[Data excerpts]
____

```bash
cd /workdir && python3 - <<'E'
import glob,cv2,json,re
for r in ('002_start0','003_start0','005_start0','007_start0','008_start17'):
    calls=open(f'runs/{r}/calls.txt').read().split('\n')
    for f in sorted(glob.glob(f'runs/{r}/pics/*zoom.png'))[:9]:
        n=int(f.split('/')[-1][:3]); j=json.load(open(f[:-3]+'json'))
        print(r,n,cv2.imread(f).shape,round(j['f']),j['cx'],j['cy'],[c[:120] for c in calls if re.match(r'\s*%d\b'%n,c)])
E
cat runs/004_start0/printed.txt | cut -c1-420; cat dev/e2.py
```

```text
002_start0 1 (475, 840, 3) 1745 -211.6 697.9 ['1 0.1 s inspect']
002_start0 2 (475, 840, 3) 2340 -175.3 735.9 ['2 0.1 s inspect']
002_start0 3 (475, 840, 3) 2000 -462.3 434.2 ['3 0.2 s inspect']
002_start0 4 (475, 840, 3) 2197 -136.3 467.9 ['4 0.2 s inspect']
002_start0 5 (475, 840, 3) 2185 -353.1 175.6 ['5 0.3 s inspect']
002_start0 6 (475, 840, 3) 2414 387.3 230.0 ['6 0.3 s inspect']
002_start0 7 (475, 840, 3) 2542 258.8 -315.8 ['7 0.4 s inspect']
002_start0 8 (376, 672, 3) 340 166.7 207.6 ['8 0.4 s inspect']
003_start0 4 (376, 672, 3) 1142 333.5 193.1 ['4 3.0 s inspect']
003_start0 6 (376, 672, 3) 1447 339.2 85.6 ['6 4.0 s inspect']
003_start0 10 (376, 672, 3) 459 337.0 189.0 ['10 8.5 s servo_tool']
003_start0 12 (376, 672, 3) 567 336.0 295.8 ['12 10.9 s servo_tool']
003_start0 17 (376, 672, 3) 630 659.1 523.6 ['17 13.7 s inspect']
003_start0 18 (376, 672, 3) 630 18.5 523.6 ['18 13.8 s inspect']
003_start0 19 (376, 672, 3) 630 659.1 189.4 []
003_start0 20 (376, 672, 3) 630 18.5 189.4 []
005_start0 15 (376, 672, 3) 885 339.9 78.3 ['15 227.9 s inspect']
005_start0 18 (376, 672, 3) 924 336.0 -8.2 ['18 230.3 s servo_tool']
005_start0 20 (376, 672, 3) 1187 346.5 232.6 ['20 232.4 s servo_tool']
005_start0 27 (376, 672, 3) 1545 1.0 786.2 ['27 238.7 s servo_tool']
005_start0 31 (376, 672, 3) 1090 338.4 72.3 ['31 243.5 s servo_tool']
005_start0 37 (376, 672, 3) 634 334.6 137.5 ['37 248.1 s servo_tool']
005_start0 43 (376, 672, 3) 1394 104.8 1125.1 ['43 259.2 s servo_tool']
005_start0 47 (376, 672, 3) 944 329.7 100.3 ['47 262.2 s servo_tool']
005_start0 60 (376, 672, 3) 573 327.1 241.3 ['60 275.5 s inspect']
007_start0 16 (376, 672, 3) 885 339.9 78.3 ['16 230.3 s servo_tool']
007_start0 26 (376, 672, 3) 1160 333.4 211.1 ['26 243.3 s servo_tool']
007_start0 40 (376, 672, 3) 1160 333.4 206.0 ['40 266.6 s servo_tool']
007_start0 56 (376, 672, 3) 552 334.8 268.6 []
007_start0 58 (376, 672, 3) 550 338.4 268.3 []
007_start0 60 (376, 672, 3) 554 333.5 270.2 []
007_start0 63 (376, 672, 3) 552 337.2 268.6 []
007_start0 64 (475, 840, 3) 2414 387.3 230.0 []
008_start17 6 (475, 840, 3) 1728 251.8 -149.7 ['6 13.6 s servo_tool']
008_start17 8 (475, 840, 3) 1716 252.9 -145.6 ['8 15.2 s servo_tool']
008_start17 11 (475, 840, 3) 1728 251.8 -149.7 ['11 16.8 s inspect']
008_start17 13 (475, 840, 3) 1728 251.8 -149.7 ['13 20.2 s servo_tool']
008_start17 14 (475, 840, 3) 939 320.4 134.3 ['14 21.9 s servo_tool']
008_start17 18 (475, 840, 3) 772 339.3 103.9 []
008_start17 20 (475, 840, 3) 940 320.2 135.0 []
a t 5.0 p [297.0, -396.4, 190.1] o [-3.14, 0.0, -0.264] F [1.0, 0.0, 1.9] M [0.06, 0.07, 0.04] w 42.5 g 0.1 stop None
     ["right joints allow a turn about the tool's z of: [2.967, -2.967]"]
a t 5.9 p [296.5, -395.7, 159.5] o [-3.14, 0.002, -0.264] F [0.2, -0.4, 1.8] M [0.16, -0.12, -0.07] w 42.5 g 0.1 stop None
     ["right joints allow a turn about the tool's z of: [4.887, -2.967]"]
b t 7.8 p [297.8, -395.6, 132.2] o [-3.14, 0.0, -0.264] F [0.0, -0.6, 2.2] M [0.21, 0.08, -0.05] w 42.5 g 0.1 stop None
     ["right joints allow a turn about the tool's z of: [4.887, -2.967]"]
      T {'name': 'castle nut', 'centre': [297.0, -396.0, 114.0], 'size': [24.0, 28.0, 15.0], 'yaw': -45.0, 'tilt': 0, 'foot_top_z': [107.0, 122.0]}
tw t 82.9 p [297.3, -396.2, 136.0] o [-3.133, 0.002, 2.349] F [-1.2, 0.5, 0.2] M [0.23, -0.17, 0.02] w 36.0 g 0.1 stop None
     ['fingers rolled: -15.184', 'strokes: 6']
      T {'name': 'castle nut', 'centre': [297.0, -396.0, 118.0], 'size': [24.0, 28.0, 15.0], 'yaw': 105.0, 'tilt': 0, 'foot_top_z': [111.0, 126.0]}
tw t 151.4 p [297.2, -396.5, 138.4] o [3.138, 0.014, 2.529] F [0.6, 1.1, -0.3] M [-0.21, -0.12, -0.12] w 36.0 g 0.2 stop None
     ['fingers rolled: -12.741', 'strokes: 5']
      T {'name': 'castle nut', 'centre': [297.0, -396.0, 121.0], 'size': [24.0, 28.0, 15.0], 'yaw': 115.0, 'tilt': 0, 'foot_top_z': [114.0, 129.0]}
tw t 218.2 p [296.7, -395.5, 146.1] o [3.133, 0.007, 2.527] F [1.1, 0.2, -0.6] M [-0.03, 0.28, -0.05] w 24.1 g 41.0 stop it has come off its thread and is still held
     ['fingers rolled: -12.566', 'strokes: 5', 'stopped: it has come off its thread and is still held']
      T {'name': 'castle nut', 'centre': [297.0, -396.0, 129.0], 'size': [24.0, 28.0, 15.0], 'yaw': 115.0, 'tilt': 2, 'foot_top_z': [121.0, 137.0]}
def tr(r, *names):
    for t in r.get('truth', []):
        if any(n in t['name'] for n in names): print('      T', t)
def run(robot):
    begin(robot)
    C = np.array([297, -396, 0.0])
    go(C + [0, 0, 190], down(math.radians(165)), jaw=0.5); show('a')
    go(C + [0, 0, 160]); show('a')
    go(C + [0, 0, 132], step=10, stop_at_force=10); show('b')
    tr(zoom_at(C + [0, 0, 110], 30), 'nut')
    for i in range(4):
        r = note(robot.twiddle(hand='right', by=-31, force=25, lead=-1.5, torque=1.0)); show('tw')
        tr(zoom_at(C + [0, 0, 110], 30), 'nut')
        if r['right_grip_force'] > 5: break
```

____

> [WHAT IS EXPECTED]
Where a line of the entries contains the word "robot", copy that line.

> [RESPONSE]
def run(robot):
    begin(robot)
        r = note(robot.twiddle(hand='right', by=-31, force=25, lead=-1.5, torque=1.0)); show('tw')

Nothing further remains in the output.